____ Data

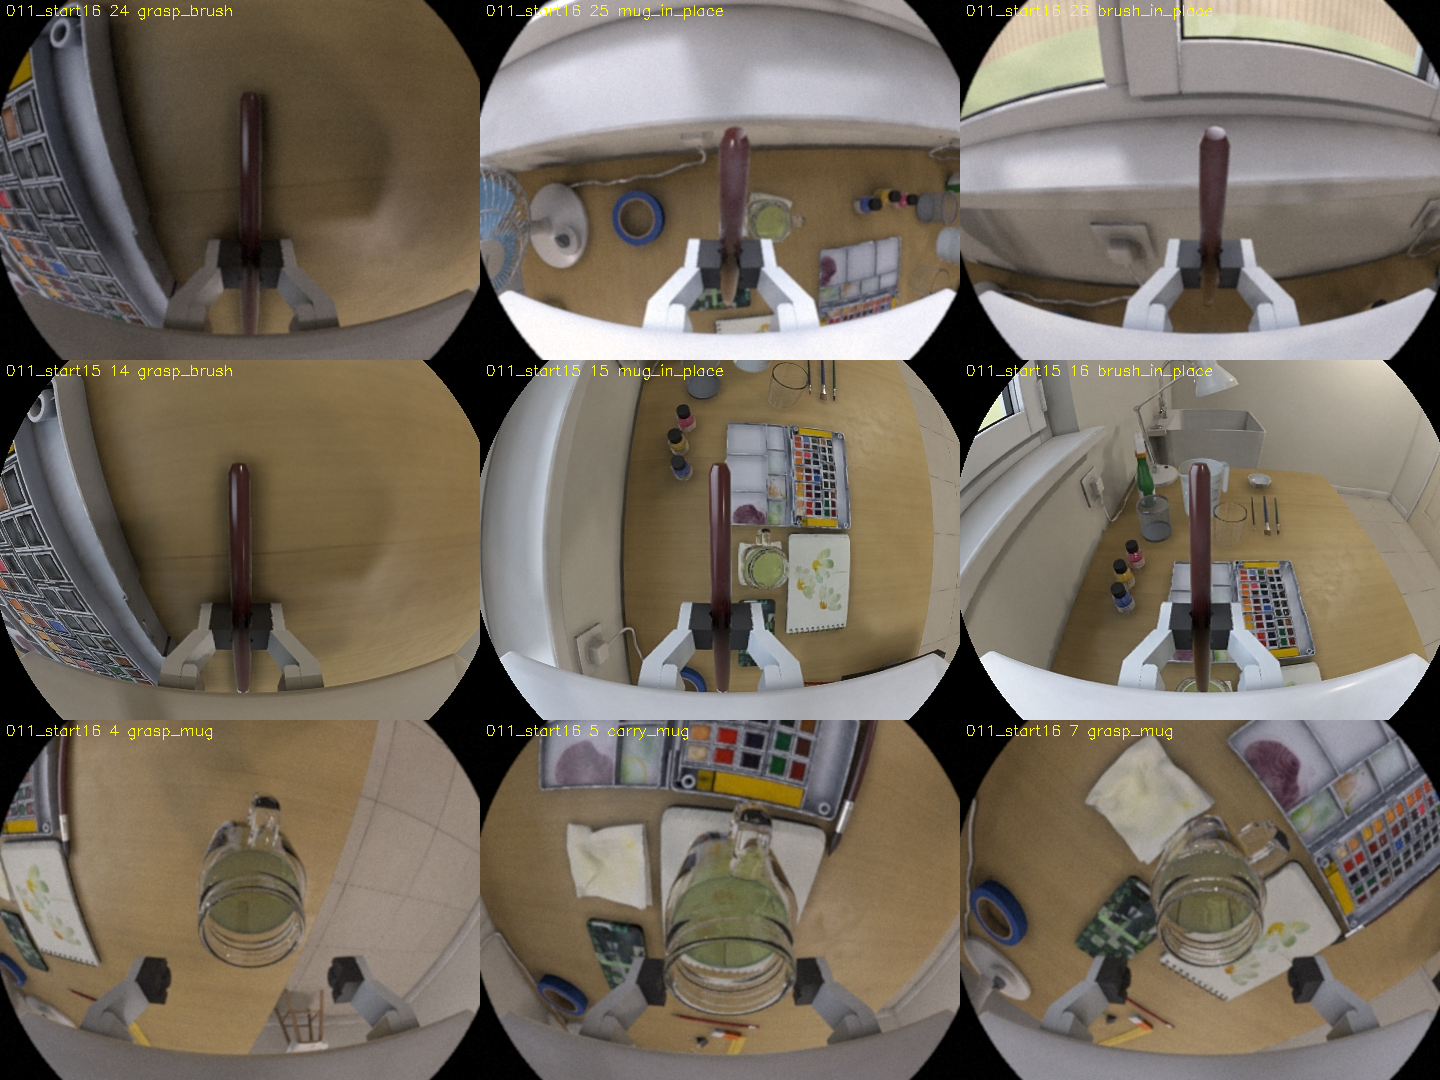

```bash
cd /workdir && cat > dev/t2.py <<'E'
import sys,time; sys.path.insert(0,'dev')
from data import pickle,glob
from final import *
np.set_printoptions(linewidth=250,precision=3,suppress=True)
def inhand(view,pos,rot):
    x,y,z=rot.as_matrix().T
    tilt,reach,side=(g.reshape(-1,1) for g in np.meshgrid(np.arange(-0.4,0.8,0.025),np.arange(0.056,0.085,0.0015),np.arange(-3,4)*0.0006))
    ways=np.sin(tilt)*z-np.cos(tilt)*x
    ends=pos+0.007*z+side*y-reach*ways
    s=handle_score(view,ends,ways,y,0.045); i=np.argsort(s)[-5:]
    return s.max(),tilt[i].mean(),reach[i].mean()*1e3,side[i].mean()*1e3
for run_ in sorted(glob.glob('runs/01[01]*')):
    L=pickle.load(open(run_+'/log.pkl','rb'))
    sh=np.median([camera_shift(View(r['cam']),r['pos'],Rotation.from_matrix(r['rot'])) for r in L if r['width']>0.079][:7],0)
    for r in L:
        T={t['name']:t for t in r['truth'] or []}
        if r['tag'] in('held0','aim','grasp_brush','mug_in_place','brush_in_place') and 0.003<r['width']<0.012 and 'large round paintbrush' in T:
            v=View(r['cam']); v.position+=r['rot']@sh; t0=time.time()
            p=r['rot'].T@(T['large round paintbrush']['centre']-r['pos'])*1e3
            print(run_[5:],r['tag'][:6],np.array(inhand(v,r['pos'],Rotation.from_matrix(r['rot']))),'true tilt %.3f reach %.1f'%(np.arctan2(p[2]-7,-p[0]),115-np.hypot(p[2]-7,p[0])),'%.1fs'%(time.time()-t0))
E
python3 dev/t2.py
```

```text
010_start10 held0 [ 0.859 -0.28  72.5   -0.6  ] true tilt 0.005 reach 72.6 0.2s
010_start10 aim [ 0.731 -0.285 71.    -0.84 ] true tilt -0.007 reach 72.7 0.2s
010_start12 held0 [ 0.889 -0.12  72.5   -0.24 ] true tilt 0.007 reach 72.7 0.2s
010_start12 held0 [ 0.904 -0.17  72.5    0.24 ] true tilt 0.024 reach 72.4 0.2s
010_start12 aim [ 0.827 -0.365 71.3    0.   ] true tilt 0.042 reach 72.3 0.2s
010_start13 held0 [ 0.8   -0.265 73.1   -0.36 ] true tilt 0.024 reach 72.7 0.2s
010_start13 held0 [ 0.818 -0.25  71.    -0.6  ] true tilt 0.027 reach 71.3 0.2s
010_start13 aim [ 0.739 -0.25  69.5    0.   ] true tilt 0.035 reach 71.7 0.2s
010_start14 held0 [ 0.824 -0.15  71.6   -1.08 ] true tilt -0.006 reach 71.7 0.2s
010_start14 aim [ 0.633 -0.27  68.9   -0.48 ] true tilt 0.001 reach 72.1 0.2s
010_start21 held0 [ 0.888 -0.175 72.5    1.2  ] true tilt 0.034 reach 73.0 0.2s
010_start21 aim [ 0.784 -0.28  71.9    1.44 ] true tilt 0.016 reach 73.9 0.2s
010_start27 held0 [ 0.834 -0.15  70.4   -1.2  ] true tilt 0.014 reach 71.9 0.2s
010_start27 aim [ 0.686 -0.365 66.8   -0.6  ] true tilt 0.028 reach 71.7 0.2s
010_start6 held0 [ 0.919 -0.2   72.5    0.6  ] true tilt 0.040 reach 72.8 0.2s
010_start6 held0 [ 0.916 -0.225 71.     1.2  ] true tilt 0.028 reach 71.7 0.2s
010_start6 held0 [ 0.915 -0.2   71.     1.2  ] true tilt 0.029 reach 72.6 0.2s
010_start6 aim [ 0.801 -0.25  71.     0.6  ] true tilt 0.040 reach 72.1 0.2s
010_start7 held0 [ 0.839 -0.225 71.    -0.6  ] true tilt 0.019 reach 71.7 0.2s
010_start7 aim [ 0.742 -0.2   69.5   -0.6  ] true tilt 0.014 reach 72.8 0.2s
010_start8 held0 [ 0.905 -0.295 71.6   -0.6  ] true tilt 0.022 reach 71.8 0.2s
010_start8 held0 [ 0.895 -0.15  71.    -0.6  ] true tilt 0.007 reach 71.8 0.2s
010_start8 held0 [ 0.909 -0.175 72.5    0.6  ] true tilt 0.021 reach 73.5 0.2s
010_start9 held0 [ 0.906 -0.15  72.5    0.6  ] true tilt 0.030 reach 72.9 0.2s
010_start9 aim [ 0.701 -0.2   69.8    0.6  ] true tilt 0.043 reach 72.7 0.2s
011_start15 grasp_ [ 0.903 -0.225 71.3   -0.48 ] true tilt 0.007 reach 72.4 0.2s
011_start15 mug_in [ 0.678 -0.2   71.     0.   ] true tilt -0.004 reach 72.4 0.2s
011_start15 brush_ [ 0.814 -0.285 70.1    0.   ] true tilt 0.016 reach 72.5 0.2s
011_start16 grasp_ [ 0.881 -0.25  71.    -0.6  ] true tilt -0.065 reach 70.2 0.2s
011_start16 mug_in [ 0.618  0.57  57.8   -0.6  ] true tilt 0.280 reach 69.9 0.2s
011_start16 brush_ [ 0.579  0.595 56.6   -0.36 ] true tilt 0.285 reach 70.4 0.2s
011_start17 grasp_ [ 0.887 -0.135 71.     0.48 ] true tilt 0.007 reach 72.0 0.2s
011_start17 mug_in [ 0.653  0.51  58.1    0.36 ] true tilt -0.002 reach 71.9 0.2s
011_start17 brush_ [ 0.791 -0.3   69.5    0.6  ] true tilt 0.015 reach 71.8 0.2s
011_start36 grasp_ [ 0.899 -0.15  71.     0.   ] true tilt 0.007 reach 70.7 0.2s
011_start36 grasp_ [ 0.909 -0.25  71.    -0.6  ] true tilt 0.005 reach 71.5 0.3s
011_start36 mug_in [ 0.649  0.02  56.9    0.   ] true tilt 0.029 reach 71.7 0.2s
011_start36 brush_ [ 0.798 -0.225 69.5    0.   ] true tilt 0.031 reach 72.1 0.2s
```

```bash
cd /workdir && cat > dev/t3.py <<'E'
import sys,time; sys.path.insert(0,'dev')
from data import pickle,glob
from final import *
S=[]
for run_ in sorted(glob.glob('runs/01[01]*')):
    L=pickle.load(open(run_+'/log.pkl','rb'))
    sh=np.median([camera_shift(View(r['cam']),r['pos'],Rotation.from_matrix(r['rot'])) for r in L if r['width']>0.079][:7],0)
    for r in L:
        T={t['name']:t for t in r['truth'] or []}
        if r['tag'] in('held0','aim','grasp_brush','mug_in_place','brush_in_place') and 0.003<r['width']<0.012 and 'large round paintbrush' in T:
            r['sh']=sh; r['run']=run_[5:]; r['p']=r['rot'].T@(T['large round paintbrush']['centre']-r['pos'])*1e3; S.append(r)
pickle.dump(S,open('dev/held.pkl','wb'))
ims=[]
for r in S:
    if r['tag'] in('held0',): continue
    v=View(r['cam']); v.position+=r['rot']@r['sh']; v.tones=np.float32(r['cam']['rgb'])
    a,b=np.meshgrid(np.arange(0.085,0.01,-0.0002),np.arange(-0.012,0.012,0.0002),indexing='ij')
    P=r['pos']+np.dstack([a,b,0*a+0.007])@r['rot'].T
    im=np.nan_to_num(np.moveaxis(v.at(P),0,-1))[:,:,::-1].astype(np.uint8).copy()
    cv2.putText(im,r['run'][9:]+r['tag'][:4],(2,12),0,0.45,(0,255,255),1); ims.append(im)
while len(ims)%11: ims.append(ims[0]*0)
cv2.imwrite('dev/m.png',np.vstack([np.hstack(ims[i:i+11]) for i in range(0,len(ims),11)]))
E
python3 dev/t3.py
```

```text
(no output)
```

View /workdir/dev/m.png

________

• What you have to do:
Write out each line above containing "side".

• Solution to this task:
    tilt,reach,side=(g.reshape(-1,1) for g in np.meshgrid(np.arange(-0.4,0.8,0.025),np.arange(0.056,0.085,0.0015),np.arange(-3,4)*0.0006))
    ends=pos+0.007*z+side*y-reach*ways
    return s.max(),tilt[i].mean(),reach[i].mean()*1e3,side[i].mean()*1e3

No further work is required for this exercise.